Now crouching in the dark, listening to the waves, Max tries to remember a time when he and his daddy were close. It might have been different if Max had played Little League or basketball or liked dirt biking. He wasn’t even very good at skateboarding – not compared with Dean Aubyn or Pat Krein, boys in his class at junior high. Max didn’t have much in common with his daddy, but that wasn’t the main reason they’d drifted apart. It was the arguments he hated most. Not his own, but those that he listened to at night, lying motionless in bed.

You should have seen yourself! Really! You were flirting with him. I know what I saw. Jealous? Me? Never. Why would I be jealous of a barren cold bitch like you?

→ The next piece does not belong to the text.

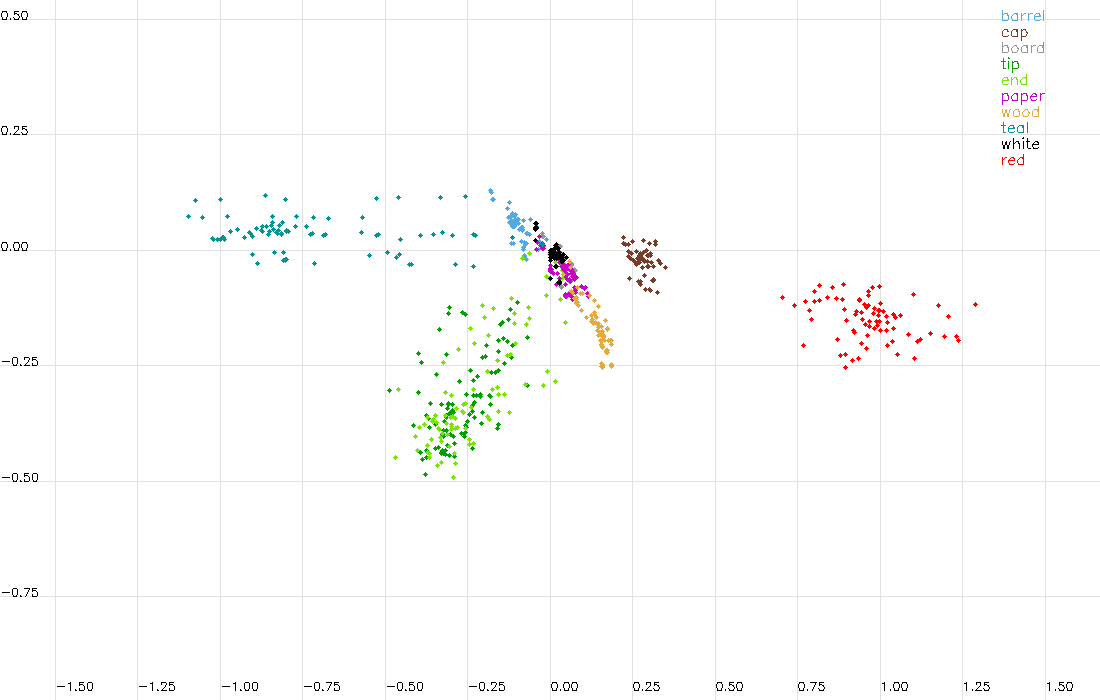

These fights ended with thrown objects or slammed doors and sometimes with tears. To Max it seemed like his father believed that his wife and son were unappreciative and ungrateful, perhaps even unworthy, but the arguments rarely lasted until the morning. Breakfast would see normal service resumed, his mother packing his daddy’s lunch and kissing him goodbye.

Max misses them both and wants his daddy to come. He imagines a convoy of police cruisers with flashing lights and screaming sirens, hurtling down the road toward him, while the blades of a chopper thump the air and a team of Navy SEALs comes roaring onto the beach in inflatables. He cocks his ear for a moment, but doesn’t hear any sirens or helicopters or boats. Cautiously, he begins moving along the path, looking over his shoulder, wondering if Audie is watching. He reaches the car and pauses for a moment, sipping the darkness. The road is another hundred yards away. He can flag down a car. He can raise the alarm.

Running now, he has a gait almost like a gallop because his wrists are bound together and his arms can’t swing freely. Suddenly he trips over something and tumbles face first into the sand.

‘Now that was a proper face-plant,’ says Audie, stepping from behind a fence, resting the shotgun on his shoulder. Max spits sand from his mouth.

‘You said you wouldn’t hurt me.’

‘I said I didn’t want to.’

Audie helps him stand and brushes him down. Max angrily pushes the hands away, not wanting Audie to touch him. They turn back along the path, approaching the house from the beach side, climbing the steps to a rear deck that overlooks the ocean. The railings and banisters have been stripped of paint and varnish by a combination of salt, wind and sunlight.